JANUARY 14, 2010 by STEVEN HORWITZ
This month marks the 15th anniversary of the death of Murray Rothbard, arguably the most important libertarian theorist of the twentieth century. Although I only met him once in person, his work was influential in developing my “calling” in a number of ways, and the way he approached his scholarly and activist work for libertarianism over his life provides a number of lessons for advancing our own callings and the freedom movement more broadly.
Put simply, I don’t think I would be where I am today without Rothbard’s work. I first became interested in libertarianism in my mid-teens after stumbling across Robert Ringer’s book Restoring the American Dream by chance while working at the local public library. I found his very accessible case for libertarianism persuasive and, being the curious budding intellectual that I was, I looked at his bibliography for more things to read. I wrote down a couple of titles and searched the public library’s card catalog (yes, it was that long ago) to see what we had. The first book in the stacks, believe it or not, was Rothbard’s For a New Liberty. It took me a few years to realize the irony of discovering that book in a public library, an irony that would have elicited Rothbard’s unmistakably joyous cackle if he heard the story.
I devoured the book quickly and was pretty much instantly convinced of the case for radical libertarianism. It was a serious, intellectually rich book that carried with it the passion of someone who saw injustice and had a clear vision of a better world.

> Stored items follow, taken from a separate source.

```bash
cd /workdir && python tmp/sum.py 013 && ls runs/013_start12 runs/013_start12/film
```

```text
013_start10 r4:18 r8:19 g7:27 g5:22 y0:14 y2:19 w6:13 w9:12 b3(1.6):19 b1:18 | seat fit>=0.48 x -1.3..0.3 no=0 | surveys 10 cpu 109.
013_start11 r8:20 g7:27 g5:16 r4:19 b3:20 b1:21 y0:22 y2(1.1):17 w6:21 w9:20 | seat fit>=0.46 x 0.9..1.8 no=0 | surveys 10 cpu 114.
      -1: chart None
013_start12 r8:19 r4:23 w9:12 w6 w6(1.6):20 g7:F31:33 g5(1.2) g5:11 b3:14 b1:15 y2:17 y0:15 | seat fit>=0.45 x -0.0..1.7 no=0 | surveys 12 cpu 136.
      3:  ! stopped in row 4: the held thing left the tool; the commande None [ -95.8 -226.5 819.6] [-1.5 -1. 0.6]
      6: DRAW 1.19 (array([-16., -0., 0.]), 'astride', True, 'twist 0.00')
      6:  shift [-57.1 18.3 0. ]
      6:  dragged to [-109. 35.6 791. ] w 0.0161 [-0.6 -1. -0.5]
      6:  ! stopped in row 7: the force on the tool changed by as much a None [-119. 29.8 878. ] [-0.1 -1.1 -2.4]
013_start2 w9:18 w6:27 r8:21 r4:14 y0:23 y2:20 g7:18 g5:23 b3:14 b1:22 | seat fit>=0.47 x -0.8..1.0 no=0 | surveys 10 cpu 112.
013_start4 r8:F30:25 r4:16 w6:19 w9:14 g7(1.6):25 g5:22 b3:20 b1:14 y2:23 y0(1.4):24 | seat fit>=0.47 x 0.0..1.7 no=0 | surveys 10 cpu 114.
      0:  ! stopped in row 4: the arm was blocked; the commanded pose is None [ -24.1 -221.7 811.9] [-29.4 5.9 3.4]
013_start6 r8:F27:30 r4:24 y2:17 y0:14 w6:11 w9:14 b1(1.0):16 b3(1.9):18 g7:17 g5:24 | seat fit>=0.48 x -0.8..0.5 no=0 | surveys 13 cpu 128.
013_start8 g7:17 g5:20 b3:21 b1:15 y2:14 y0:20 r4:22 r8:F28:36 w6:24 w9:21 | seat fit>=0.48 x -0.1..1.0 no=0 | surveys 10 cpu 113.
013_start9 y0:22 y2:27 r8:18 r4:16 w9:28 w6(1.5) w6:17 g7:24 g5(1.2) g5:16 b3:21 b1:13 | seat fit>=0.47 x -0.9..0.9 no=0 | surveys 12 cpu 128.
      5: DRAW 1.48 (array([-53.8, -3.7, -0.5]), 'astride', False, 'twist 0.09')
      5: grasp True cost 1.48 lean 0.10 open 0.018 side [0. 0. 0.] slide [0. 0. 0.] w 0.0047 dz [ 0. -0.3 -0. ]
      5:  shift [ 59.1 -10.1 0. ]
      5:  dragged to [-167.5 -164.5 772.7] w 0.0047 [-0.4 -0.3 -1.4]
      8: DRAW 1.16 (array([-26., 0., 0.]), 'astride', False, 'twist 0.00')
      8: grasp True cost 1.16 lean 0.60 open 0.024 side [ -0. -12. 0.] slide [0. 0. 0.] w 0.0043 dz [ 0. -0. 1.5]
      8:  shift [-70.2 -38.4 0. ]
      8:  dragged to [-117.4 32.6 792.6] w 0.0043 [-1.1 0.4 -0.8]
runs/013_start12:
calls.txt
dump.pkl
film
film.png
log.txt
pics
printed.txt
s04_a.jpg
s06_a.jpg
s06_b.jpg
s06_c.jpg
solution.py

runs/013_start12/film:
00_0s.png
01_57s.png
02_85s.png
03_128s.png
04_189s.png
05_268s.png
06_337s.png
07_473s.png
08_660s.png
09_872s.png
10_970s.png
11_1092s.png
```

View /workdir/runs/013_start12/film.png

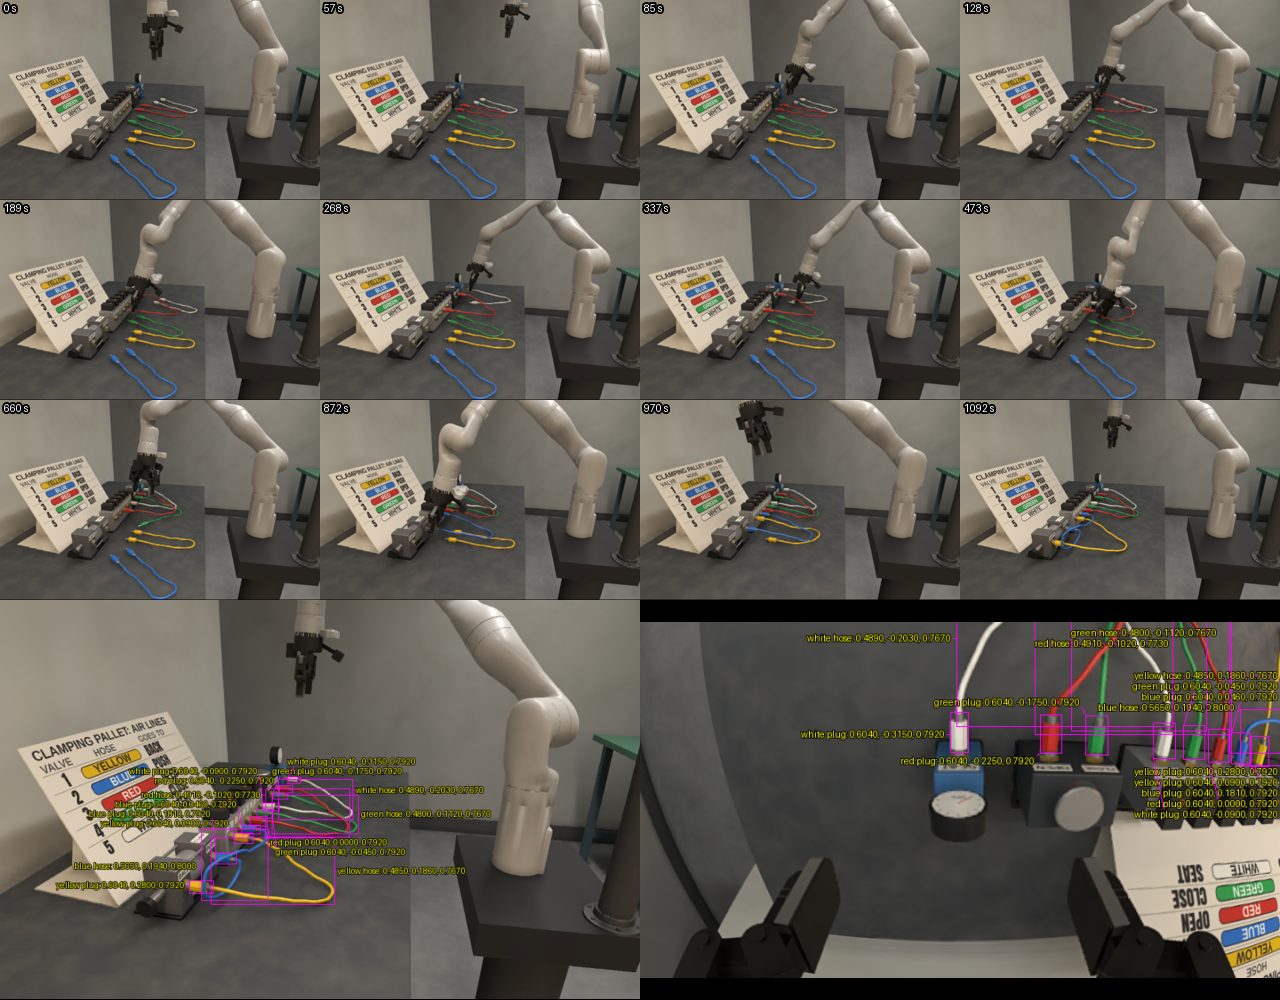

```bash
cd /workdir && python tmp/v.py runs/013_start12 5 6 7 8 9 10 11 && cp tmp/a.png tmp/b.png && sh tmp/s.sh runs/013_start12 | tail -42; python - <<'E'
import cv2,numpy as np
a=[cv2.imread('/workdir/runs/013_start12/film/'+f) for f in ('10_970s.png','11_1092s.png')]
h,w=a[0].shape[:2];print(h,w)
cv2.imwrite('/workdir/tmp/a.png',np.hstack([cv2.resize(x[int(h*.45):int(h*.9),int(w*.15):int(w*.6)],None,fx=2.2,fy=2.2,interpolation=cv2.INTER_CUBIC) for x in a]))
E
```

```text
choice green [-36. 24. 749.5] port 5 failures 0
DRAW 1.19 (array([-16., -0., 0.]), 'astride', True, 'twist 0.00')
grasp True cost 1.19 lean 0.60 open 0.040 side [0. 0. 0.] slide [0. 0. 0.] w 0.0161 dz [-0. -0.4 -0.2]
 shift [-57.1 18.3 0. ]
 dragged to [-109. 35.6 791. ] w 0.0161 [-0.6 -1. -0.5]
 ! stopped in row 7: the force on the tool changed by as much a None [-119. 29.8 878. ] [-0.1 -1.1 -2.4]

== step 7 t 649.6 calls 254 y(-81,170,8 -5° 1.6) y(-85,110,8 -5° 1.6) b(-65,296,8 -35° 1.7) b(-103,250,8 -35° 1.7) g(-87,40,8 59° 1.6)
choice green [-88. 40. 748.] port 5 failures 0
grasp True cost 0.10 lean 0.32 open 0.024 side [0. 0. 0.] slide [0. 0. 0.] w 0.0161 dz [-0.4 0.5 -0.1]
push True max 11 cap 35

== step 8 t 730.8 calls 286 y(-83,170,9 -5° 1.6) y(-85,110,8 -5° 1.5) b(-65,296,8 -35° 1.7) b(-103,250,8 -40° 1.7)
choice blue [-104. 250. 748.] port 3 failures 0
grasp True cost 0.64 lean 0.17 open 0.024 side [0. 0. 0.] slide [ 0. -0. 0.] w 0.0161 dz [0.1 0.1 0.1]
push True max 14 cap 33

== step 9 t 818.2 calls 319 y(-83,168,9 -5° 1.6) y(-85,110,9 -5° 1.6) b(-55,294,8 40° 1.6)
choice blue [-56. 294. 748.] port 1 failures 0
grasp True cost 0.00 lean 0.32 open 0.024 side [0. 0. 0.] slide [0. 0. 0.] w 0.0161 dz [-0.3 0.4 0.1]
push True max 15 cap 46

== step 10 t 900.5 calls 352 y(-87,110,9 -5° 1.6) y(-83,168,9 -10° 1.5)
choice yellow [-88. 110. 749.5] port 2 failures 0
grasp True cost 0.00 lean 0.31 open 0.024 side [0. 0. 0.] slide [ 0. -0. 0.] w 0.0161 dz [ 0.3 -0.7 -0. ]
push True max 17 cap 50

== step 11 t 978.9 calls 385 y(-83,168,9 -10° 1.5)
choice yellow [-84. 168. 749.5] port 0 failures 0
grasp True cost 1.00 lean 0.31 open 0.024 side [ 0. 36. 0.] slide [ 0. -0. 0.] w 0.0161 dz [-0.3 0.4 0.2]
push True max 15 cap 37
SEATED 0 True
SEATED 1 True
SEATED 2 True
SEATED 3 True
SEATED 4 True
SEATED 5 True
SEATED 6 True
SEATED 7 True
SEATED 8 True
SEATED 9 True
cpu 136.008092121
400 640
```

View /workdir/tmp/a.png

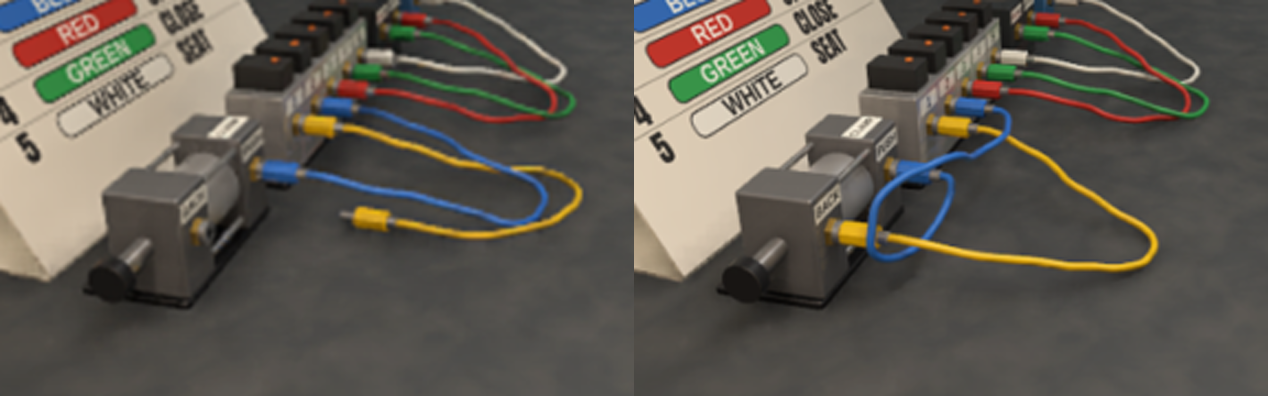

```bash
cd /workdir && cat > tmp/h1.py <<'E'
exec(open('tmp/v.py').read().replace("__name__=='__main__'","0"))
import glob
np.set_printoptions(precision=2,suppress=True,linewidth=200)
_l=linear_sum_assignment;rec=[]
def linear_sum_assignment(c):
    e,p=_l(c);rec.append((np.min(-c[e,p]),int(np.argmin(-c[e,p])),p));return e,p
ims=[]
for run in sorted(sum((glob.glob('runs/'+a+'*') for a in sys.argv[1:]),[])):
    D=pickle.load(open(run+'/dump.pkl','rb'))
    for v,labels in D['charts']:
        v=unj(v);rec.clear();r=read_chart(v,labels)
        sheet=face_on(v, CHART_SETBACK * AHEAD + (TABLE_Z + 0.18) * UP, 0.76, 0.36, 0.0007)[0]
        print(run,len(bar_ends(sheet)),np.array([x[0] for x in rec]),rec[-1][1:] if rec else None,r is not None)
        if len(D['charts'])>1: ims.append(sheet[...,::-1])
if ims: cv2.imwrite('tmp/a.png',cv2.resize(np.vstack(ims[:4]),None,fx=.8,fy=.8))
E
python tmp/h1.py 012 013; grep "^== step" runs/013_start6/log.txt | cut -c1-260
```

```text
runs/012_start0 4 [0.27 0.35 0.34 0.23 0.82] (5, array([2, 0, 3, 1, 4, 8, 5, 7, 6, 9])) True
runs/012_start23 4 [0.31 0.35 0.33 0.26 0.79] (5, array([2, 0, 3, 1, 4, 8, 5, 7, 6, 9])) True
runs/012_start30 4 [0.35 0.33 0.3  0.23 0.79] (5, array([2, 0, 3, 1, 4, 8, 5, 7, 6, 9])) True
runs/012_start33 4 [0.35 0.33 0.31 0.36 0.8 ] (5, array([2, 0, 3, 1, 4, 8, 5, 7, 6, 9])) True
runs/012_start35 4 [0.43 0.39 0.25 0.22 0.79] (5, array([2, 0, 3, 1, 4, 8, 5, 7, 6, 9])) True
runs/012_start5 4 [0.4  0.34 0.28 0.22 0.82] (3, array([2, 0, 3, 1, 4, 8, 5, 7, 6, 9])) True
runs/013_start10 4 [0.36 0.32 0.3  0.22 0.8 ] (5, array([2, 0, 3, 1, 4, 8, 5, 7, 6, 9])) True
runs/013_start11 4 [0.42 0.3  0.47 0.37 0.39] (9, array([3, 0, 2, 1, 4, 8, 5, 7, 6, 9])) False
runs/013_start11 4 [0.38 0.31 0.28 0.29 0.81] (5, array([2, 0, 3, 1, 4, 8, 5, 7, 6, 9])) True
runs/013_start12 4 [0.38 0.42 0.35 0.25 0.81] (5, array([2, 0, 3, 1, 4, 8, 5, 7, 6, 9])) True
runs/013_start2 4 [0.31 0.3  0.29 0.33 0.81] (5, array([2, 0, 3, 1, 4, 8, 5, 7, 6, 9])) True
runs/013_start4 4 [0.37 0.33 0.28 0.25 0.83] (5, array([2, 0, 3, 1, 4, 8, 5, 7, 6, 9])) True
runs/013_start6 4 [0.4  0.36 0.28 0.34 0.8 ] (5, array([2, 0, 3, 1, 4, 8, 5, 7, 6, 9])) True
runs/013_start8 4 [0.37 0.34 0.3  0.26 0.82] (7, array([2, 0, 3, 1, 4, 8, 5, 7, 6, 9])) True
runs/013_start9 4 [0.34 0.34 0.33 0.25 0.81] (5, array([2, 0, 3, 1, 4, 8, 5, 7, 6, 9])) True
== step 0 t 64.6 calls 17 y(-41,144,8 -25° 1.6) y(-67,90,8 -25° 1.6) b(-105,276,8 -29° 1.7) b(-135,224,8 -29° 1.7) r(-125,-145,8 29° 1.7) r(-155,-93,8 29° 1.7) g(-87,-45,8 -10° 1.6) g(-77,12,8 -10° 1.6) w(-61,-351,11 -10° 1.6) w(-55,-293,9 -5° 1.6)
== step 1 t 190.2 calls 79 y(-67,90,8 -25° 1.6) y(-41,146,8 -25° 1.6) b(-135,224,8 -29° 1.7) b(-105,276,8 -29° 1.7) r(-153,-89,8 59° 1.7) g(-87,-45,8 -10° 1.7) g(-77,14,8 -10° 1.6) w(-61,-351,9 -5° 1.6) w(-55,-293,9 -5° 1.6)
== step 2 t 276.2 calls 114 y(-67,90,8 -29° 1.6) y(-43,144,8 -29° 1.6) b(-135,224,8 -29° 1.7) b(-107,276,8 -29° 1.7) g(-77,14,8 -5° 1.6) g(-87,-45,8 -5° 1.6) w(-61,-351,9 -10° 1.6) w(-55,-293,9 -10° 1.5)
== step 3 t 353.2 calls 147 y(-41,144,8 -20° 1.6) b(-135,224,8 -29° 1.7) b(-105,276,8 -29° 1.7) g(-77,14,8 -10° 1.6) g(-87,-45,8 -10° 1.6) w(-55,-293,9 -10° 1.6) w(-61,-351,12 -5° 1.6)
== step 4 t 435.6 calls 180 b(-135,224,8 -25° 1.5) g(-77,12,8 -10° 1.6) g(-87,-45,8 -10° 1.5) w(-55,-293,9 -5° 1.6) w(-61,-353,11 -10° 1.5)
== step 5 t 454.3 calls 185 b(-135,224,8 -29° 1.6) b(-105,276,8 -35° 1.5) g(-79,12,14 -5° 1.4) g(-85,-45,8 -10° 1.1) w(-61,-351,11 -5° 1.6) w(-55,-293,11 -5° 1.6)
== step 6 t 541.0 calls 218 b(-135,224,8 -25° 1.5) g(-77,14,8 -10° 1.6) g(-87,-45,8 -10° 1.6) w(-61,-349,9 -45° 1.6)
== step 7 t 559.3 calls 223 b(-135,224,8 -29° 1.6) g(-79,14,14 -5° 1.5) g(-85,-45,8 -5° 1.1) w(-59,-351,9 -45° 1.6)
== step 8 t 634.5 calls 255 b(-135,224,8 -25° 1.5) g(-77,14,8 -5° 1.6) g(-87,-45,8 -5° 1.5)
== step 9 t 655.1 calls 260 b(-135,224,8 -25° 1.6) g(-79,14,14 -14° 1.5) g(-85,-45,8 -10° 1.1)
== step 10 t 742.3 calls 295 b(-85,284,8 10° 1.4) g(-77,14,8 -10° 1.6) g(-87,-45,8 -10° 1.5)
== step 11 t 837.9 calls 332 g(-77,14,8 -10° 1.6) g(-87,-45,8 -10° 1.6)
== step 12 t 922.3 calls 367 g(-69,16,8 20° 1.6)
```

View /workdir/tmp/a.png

That book also sketched a vision of the free society that continues to motivate me to this day.
And in the one chance I had to really interact with him, at a series of lectures he gave in the early days of the Ludwig von Mises Institute, when it was located on Capitol Hill, he was not just brilliant and funny but also very gracious to a group of graduate students who were already known to be somewhat critical of aspects of his economics. He autographed books for us, and I still treasure those copies. His personal magnetism was a big part of his ability to persuade so many people to the cause of liberty.
As much as Rothbard was, and remains, an inspiration for why I do what I do today, like the rest of us, he was not without his flaws. His deep passion sometimes spilled over into an impatience with and intolerance toward those who would push the libertarian movement, or Austrian economics, in directions he didn’t think were right. He thought it was important to maintain a certain sort of purity in the freedom movement, and he often reserved his harshest criticisms for those in the movement who he thought were “contaminating” it in various ways. He constantly shifted his alliances from the right to the left and back again, ending with the (unfortunate in my view) “paleo-libertarianism” of his last few years. In the process, he broke from various individuals and organizations and left hurt feelings and frustrations that continue to bedevil the freedom movement to this day.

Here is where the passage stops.